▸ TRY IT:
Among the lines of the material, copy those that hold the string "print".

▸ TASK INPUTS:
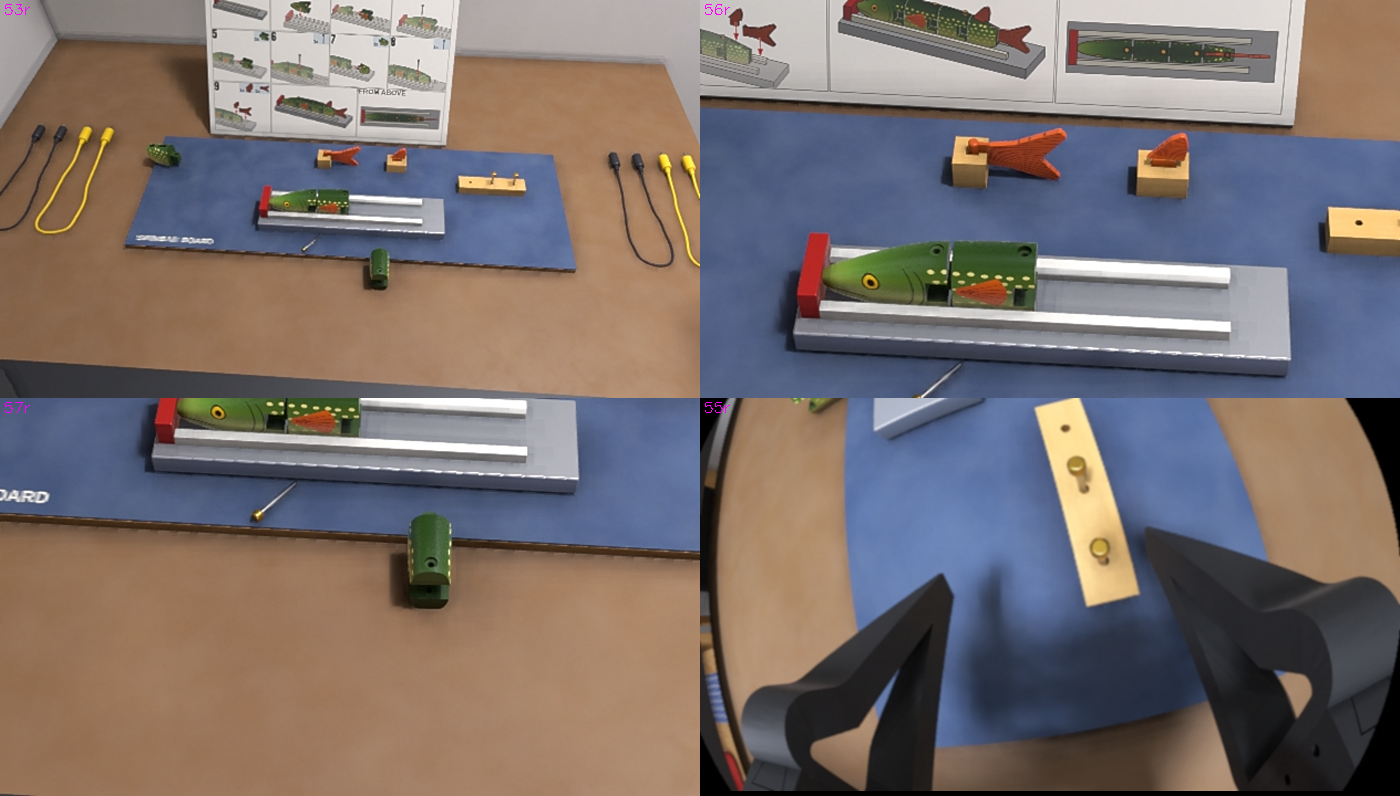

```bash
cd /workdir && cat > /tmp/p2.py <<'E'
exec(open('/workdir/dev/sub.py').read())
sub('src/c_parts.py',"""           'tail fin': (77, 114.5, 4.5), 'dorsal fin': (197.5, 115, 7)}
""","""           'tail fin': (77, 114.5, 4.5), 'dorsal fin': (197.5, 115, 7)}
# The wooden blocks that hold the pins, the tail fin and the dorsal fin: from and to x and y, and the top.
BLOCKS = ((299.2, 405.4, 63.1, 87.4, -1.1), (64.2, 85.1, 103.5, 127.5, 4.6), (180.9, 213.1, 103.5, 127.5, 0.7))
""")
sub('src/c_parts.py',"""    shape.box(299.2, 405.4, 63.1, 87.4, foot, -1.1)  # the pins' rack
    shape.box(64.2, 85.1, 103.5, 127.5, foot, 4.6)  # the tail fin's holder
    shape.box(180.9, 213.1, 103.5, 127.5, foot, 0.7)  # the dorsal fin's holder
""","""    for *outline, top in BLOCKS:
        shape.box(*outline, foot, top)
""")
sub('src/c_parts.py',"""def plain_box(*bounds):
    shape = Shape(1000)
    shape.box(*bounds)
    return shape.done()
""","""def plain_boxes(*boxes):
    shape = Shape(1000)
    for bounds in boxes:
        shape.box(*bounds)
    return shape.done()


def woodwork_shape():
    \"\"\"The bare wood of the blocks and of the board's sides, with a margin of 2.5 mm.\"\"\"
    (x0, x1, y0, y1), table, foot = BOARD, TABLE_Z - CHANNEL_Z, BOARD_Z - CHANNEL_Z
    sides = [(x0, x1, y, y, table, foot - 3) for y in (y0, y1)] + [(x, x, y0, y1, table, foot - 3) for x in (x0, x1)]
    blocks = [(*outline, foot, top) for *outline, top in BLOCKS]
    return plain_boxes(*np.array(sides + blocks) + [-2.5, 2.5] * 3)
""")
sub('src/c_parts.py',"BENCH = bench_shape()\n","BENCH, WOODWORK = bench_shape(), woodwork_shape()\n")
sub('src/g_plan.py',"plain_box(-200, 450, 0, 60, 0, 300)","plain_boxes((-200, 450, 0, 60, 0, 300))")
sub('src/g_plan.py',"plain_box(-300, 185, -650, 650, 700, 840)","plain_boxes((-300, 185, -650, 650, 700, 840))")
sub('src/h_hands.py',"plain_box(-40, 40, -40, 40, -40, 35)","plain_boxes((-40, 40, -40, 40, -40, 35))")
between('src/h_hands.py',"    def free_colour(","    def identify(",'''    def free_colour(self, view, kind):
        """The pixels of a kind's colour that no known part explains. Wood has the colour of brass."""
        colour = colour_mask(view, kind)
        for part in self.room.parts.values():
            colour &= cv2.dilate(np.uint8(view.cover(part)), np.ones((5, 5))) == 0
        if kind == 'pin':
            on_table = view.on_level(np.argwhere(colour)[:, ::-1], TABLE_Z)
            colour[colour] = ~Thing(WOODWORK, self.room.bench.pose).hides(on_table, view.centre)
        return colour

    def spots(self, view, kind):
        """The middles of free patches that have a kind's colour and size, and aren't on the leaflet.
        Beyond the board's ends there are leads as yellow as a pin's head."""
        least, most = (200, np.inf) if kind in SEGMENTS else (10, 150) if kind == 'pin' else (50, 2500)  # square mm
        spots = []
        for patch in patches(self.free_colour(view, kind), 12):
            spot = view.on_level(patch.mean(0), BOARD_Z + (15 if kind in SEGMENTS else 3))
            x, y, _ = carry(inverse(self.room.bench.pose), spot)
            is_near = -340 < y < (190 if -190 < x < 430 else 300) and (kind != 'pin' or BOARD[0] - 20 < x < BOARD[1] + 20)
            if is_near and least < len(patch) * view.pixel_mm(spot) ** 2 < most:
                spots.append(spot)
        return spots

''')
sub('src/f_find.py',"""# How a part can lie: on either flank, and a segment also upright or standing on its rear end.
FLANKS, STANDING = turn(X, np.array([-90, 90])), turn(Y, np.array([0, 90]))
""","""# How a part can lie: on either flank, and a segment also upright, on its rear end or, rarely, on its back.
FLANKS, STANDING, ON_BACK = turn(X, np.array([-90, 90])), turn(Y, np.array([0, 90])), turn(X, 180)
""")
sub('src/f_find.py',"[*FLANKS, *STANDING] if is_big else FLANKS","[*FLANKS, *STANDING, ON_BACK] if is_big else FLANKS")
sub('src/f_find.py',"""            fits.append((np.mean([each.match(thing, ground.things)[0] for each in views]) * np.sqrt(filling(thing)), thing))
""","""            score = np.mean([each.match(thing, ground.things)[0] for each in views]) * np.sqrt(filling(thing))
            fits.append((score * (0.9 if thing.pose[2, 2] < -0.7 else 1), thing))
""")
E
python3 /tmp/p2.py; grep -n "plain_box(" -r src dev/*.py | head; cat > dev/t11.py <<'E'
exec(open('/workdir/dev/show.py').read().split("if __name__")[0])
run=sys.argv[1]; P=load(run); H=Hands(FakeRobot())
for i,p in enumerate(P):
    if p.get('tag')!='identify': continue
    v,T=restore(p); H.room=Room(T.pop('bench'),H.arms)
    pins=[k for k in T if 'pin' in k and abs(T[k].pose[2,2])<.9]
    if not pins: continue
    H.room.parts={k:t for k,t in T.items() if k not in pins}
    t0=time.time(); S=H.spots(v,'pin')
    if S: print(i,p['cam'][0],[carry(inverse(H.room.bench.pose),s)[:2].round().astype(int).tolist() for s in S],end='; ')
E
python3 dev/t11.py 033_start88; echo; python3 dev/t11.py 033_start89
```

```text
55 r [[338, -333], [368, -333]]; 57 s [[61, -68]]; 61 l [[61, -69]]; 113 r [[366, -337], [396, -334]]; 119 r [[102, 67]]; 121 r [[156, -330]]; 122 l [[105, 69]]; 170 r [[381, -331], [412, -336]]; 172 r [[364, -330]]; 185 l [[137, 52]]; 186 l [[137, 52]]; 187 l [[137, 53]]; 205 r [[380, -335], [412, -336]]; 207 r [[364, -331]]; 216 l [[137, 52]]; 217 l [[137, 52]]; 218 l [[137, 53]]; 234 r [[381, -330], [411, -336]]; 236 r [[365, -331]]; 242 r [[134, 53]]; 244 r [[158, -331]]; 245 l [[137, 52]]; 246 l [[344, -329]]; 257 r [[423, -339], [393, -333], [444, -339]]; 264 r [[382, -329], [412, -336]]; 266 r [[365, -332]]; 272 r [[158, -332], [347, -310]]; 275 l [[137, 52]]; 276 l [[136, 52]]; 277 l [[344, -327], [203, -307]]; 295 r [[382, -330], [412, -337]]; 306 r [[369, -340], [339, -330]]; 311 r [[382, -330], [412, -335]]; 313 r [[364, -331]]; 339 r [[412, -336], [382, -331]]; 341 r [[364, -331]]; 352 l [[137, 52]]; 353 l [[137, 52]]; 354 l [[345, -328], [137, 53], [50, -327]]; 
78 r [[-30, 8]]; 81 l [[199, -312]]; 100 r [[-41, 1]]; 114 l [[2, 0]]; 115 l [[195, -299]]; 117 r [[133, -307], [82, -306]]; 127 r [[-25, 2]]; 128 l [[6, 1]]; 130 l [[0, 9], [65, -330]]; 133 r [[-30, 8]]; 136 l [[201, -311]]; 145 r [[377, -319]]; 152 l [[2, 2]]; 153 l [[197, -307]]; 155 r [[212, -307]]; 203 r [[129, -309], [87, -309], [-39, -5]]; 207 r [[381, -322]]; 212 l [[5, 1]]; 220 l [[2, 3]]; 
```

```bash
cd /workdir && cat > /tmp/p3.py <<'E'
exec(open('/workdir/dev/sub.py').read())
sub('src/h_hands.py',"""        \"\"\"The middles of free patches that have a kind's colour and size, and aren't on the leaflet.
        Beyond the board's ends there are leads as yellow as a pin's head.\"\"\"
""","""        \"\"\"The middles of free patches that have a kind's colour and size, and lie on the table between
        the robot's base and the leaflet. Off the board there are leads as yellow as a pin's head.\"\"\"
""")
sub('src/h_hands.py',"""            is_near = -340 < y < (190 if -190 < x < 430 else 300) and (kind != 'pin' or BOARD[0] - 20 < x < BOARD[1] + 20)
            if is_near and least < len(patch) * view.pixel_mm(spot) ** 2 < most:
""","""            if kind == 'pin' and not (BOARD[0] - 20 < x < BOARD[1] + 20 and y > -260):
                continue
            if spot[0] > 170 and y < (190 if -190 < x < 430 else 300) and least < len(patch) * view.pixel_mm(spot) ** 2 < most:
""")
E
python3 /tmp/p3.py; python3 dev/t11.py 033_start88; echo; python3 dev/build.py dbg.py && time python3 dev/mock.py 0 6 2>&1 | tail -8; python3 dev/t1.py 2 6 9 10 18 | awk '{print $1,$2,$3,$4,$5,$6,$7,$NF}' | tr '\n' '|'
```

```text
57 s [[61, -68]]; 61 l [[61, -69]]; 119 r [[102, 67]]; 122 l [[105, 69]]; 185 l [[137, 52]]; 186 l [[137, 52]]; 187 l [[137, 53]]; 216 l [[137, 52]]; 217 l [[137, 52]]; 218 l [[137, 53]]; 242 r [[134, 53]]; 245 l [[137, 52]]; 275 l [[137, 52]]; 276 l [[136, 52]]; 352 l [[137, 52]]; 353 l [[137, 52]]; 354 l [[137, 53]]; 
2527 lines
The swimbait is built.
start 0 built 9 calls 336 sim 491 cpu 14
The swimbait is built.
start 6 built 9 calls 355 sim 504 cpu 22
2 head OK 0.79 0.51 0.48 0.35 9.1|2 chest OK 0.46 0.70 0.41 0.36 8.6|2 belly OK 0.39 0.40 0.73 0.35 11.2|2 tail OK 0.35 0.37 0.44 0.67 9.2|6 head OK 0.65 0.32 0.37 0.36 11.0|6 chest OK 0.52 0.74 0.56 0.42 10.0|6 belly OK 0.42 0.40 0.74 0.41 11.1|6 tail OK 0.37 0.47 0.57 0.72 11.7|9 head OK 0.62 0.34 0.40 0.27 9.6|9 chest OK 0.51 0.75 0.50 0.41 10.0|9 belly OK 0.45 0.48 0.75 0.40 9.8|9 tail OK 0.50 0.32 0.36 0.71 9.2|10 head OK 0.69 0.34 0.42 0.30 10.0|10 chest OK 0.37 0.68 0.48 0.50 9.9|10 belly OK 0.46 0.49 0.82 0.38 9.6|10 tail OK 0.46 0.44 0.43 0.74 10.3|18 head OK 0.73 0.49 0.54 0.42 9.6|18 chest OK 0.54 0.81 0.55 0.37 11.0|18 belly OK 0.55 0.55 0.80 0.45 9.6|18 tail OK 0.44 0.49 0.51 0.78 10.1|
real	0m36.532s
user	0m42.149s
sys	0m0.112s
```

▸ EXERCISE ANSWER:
    if S: print(i,p['cam'][0],[carry(inverse(H.room.bench.pose),s)[:2].round().astype(int).tolist() for s in S],end='; ')
python3 /tmp/p3.py; python3 dev/t11.py 033_start88; echo; python3 dev/build.py dbg.py && time python3 dev/mock.py 0 6 2>&1 | tail -8; python3 dev/t1.py 2 6 9 10 18 | awk '{print $1,$2,$3,$4,$5,$6,$7,$NF}' | tr '\n' '|'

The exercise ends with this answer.